Like the autonomy test, while imperfect this is easy to perform and repeat. It also generates a number for comparison, so that it is simple to verify the veracity of the seller’s claims. If you yourself are not sure (or can’t determine) whether that number falls into the watch’s functional range, at least it gives you a data point to present to more experienced technicians. Your friends at JB Hudson can tell you a fair amount about a watch if we know the model, its autonomy, and how much time it gains or loses in a day. Please keep in mind that these tests don’t apply to quartz watches.

BAD: “What kind of shape is the watch in?”

Again, a question this vague is meaningless, and almost requires the seller to refer a prospective buyer back to the photographs that accompany the listing. But the idea is to acquire information that the pictures don’t show.
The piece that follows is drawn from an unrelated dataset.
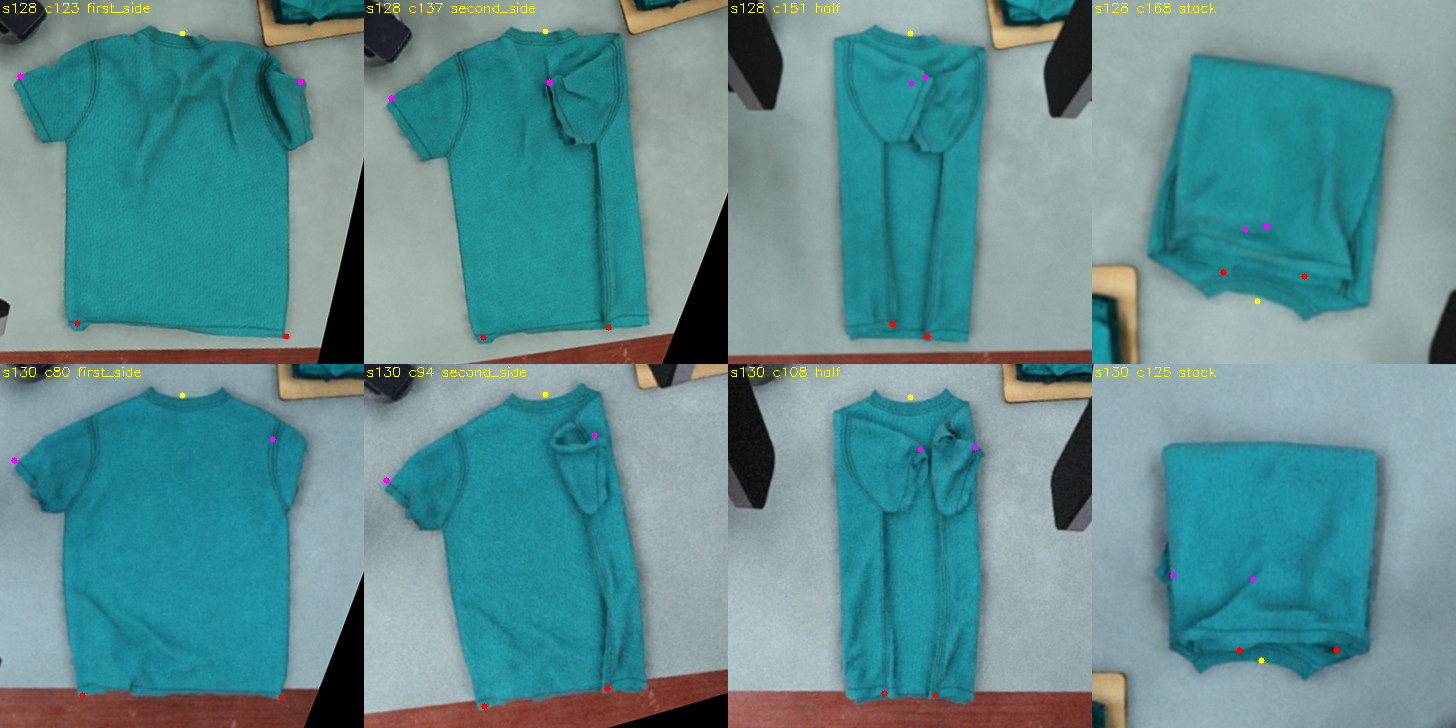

GOOD: “Is the anti-reflective coating on the crystal scratched? May I see a better picture of the crown and pushers? May I see a picture of the springbar holes on the inside of the lugs? May I see a picture of the back of the bracelet and clasp?”

The idea is to identify areas that typically experience more wear or damage but to do this before the watch is physically in your hands. I can’t tell you the number of times that a client of mine has received a watch from internet purchase, only to find a giant gouge in the case that none of the pictures revealed.

Most sellers are reluctant to perform tests or supply pictures and information beyond their original listing. A lack of more clues shouldn’t necessarily prevent you from purchasing a desirable piece from an online seller who has previously earned your trust, and it’s true that many sellers keep their prices low by investing nothing in the repair or testing of the watches they sell. But if – like me – you have a low appetite for risk, every additional datum helps.